Eyeshadow For Lazy Asses
Had to share this with you all...
I laughed so hard I almost fell out of my chair.
For only $1-$3 a day you, too, can have that smoky, sultry look appropriate for office/home/school wear. Available in animal prints and camouflage, too (not kidding).
Be sure to have the volume on.
Peace!
9 comments:
oh dear god...it takes longer to apply, smooth, blend, set, whatever than it woud to take one of those puny sponge appicators and slap it onto your lid.
Have we become this lazy? You know some poor woman with zero self-esteem is looking at that right now thinking, "My, I could have perfect eyes."
Personally, I would mess up at step one: center over lid.

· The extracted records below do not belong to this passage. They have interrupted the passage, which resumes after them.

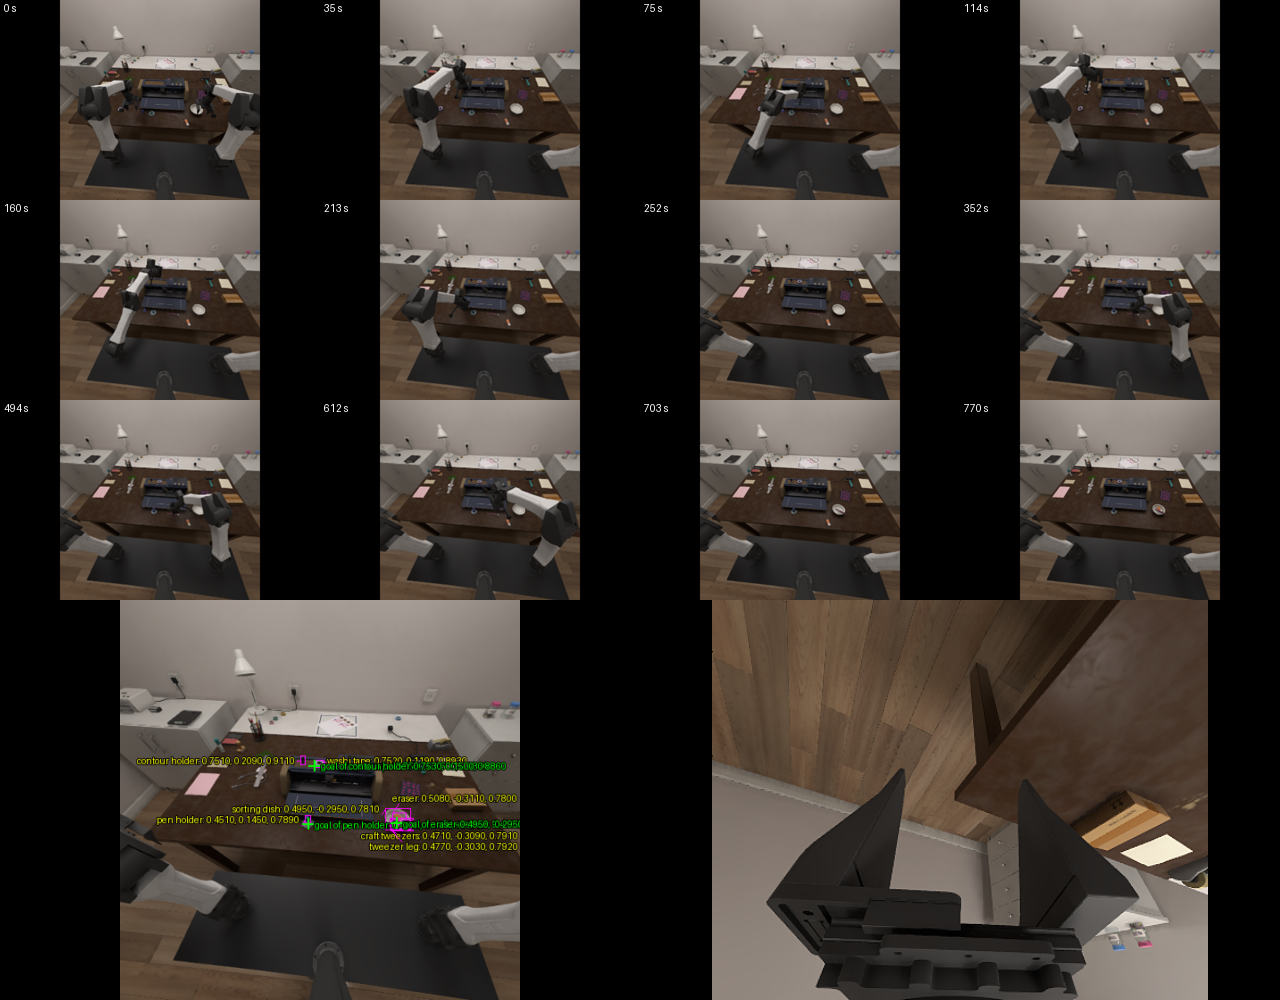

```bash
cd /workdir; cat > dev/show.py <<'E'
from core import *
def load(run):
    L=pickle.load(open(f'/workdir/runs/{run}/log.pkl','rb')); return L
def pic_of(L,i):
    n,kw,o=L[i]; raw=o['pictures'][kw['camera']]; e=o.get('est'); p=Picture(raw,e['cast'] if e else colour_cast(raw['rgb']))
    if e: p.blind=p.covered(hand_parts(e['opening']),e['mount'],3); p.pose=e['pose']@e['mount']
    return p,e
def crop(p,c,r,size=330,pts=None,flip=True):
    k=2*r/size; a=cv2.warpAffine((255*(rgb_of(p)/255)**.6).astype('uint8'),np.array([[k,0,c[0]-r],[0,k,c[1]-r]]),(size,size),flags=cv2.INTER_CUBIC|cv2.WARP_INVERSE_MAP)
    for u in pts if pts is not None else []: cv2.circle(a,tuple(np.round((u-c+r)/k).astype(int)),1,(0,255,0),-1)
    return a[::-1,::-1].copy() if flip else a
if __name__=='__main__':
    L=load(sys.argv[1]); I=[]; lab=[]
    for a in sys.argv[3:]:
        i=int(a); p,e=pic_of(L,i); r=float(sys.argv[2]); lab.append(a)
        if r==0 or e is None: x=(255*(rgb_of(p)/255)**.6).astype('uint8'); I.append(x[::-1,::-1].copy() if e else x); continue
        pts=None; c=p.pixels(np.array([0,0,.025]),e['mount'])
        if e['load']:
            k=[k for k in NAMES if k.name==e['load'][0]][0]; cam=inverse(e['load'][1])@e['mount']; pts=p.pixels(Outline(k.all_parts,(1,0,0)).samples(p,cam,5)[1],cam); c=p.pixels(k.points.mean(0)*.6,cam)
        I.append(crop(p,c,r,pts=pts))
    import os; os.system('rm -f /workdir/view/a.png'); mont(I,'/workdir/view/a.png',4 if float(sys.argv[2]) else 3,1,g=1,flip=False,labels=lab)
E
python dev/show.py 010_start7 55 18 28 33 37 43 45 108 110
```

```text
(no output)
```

My anal retentiveness would require that I measure to find true center... forget all of the other steps.
NOT.
That is fucking hilarious! I love how they show you where to place them. Like you'd put it on your ass by accident.
Gee...I don't know how I ever lived without this! ;)
And this is supposed to save me time somehow? It looks complicated and stupid. No thanks.
Saw this a long time ago on Oprah....it's still weird!
Riot Kitty,
Now be fair--if we have to have disclaimers on hot cups of coffee to ensure that the general population realizes that the contents might scald your privates, then we probably need to ensure that whoever is taken in by this knows not to rub them on their ass cheeks; although, that might actually be more attractive . . .
This surpasses insanity to become lunacy. Now what about someone like me who is in my mid 50's and experiencing the ever encroaching inevitability of sagging eyelids. Guess ya have to be young and purdy for it to really work...OY VEY !!!!
Anyway, I just wanted to stop by to wish you and your family a happy and healthy Thanksgiving. Hopefully this coming year will be just a little bit less insane.
Perfect for that woman who always wanted to look like a prostitute!
I found the instructions particularly enlightening...especially, "making a peace sign." Totally, dude!